Transformasi Kisah Ken Arok dan Ken Dedes dalam Novel Arok Dedes dan Webtoon Dedes: Kajian Adaptasi Linda Hutcheon
Silvia Fransisca, Dr. Cahyaningrum Dewojati, S.S., M.Hum.
2025 | Tesis | S2 Sastra
Penelitian
ini bertujuan untuk mengetahui perubahan yang terdapat di dalam dua karya
adaptasi yakni Arok Dedes karya Pramoedya Ananta Toer dan Webtoon Dedes karya
Esti Siwi. Kedua karya tersebut memiliki kerkaitan erat dengan kisah Ken Arok
dan Ken Dedes yang termaktub di dalam Serat Pararaton. Perubahan-perubahan yang
terjadi pada dua karya adaptasi yakni novel dan webtoon tersebut, dapat dikaji
dengan bantuan teori Adaptasi Linda Hutcheon. Selain daripada menggunakan teori
adaptasi Linda Hutcheon, digunakannya teori pascamodernisme Hutcheon untuk
mengetahui adanya gagasan yang dimasukkan dari pengarang maupun webtonist
berdasar dari aspek doubleness karya. Dengan adanya tiga objek dalam penelitian
ini, maka metode yang digunakan yakni dengan membandingkan satu karya dengan karya
lainnya sehingga dapat diketahui perubahan dari karya tersebut. Hasil yang
didapatkan dari penelitian ini yakni adanya perubahan model keterlibatan yakni
dari mode menceritakan pada Serat Pararaton dan Arok Dedes berubah menjadi mode mempertunjukkan serta
mode interaksi online di webtoon Dedes. Selain adanya perubahan model
keterlibatan, adapun perubahan media dari Serat Pararaton ke dua karya
transformasi yakni novel dan webtoon. Perubahan media yang ditemukan mencakup
perubahan dari segi tema, alur, tokoh dan latar. Perubahan tersebut tidak
serta-merta merupakan sebuah kekosongan melainkan adanya hal yang mendasarinya.
Hal ini erat dengan perubahan konteks ketika karya tersebut dibuat. Perubahan
konteks pada karya transformasi
menunjukkan adanya ending berbeda dan genre cerita berbeda. Ada pula
aspek pascamodernisme dalam novel yang mencakup kegandaan dengan dimasukkannya
cerita Ramayana dan cerita Putri Amisani.
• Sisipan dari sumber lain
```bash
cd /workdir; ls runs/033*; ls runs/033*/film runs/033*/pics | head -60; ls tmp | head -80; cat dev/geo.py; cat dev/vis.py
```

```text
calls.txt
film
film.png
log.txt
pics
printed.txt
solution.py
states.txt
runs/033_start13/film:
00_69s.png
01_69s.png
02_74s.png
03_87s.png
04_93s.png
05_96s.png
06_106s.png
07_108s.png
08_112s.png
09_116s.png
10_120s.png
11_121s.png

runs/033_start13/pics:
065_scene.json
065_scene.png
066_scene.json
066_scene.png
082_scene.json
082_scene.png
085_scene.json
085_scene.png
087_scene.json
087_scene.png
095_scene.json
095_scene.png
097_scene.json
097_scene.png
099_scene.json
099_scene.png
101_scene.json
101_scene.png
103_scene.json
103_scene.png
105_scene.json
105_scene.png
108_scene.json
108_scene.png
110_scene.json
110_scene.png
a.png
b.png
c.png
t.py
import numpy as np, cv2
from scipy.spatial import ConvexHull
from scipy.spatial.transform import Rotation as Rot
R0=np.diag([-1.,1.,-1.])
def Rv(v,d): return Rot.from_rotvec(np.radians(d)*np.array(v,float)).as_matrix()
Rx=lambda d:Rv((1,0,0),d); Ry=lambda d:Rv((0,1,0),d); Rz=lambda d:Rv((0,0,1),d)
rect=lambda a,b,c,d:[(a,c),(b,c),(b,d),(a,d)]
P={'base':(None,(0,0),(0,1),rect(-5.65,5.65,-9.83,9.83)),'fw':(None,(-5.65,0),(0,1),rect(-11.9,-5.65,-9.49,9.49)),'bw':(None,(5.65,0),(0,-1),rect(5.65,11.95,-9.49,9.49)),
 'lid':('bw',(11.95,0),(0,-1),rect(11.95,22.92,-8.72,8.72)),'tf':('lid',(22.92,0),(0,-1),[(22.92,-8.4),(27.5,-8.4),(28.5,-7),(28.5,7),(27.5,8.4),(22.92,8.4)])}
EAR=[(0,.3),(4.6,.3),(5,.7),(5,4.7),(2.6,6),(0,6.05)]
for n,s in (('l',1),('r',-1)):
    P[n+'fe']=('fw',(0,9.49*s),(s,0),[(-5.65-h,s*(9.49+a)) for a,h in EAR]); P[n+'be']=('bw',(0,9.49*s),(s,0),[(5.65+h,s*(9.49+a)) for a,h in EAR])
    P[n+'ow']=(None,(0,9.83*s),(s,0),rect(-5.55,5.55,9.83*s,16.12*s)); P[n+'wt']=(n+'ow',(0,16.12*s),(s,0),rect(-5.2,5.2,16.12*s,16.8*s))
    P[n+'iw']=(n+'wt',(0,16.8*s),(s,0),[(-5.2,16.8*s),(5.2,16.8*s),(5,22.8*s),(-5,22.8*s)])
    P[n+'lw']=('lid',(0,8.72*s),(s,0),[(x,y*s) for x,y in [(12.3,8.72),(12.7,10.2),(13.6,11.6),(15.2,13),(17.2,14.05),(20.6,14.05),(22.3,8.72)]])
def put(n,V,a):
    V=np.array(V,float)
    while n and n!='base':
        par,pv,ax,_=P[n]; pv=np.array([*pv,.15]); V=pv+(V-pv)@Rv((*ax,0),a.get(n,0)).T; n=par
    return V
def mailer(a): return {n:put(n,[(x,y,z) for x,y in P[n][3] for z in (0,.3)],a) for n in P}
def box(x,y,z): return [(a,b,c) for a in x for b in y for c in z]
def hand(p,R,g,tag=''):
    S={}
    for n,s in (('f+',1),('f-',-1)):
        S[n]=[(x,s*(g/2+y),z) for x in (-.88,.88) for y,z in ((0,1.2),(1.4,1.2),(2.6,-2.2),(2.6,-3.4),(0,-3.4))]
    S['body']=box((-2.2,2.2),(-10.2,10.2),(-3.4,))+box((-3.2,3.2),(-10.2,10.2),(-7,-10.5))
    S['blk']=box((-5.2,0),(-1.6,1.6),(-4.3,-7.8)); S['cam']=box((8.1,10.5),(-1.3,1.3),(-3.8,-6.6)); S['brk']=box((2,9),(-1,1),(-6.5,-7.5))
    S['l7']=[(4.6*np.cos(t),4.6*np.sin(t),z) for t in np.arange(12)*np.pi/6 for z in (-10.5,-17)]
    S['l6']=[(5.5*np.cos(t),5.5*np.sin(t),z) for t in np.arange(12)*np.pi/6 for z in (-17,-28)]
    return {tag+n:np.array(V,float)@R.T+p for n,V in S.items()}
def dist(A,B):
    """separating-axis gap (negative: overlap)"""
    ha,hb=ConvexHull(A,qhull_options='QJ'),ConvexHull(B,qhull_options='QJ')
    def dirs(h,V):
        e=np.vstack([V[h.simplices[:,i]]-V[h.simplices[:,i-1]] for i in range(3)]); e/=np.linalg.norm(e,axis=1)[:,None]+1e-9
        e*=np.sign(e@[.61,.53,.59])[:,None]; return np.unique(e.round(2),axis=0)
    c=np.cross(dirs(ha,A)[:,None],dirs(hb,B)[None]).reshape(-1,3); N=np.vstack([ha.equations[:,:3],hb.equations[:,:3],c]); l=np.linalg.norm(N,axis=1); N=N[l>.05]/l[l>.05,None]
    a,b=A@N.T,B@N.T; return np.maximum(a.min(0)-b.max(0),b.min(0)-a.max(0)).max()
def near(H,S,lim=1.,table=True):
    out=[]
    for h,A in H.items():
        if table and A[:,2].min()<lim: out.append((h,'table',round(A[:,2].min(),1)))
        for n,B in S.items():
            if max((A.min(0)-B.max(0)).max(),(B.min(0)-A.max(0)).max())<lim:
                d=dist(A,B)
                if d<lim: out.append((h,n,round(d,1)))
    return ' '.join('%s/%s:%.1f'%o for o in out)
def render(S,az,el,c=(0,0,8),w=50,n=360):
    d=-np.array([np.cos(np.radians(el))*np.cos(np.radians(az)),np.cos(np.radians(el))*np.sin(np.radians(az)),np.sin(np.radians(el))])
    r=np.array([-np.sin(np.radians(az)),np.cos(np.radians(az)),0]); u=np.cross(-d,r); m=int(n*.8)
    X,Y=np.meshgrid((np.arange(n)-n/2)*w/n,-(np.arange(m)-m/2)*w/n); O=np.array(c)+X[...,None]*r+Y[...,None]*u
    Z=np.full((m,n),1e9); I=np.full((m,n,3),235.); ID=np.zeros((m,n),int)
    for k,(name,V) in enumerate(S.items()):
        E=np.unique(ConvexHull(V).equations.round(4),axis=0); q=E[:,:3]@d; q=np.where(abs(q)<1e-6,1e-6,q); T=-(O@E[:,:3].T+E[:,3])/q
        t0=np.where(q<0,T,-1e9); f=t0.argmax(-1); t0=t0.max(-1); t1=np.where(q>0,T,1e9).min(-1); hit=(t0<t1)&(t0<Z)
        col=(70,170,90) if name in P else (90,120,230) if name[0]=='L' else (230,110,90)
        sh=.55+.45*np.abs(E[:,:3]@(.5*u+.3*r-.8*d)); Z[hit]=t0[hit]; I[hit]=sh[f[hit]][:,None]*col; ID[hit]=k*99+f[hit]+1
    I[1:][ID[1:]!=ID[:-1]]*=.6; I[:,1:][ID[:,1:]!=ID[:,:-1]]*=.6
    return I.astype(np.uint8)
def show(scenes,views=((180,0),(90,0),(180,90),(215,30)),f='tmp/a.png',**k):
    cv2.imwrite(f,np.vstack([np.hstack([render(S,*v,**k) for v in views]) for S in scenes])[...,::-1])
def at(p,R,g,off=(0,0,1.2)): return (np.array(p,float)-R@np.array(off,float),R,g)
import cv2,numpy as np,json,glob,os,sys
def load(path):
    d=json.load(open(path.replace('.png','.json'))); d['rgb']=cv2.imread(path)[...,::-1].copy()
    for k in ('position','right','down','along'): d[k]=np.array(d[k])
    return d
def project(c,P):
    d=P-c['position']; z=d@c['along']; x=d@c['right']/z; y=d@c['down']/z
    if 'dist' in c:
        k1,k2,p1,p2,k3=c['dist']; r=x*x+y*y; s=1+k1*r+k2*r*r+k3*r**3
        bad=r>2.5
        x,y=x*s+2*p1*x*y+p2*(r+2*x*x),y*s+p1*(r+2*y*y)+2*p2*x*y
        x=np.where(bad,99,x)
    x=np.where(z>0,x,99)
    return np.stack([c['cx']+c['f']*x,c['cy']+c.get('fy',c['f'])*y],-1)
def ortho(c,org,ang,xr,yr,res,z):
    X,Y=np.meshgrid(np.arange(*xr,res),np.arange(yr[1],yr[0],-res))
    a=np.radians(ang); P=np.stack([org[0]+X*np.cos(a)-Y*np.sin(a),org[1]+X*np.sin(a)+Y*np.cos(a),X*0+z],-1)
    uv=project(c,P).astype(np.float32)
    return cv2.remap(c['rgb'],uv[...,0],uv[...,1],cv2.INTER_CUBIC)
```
Tidak hanya itu, aspek parodi pun
termasuk ke dalam aspek pascamodernisme dalam kedua karya adaptasi tersebut
yakni berupa penyimpangan-penyimpangan yang digunakan sebagai kritik pada masa
karya dibentuk.
This study aims to
determine the changes contained in two adapted works, namely Arok Dedes by
Pramoedya Ananta Toer and webtoon Dedes by Esti Siwi. Both
works are closely related to the story of Ken Arok and Ken Dedes contained
in Serat Pararaton. The changes that occur in the two adapted
works, namely the novel and the webtoon, can be studied with the
help of Linda Hutcheon's Adaptation theory. In addition to using Linda
Hutcheon's adaptation theory, Hutcheon's postmodernism theory is used to
determine the ideas included by the author and webtonist based
on the aspect of the work's doubleness. With three objects in this study, the
method used is by comparing one work with another so that changes in the work
can be identified. The results obtained from this study are changes in the
engagement model, namely from the storytelling mode in Serat Pararaton and Arok
Dedes to the display mode and the online interaction mode in webtoon
Dedes. In addition to changes in the engagement model, there are also
changes in the media from Serat Pararaton to the two
transformed works, namely novel and webtoon. The media changes
found include changes in theme, plot, characters, and setting. These changes
are not necessarily empty but rather represent an underlying factor. This is
closely related to the changing context in which the work was created. The
changing context in the transformation work indicates a different ending and a
different story genre. There are also postmodernism aspects in the novel,
including duplicity with the inclusion of the Ramayana and the
story of Princess Amisani. Furthermore, parody is also included in the postmodern
aspects in both adaptations, namely deviations used as criticism of the time
the work was created.
Kata Kunci : Adaptasi, Pascamodernisme, Linda Hutcheon, Arok Dedes, Webtoon Dedes, Serat Pararaton, Pramoedya, Esti Siwi.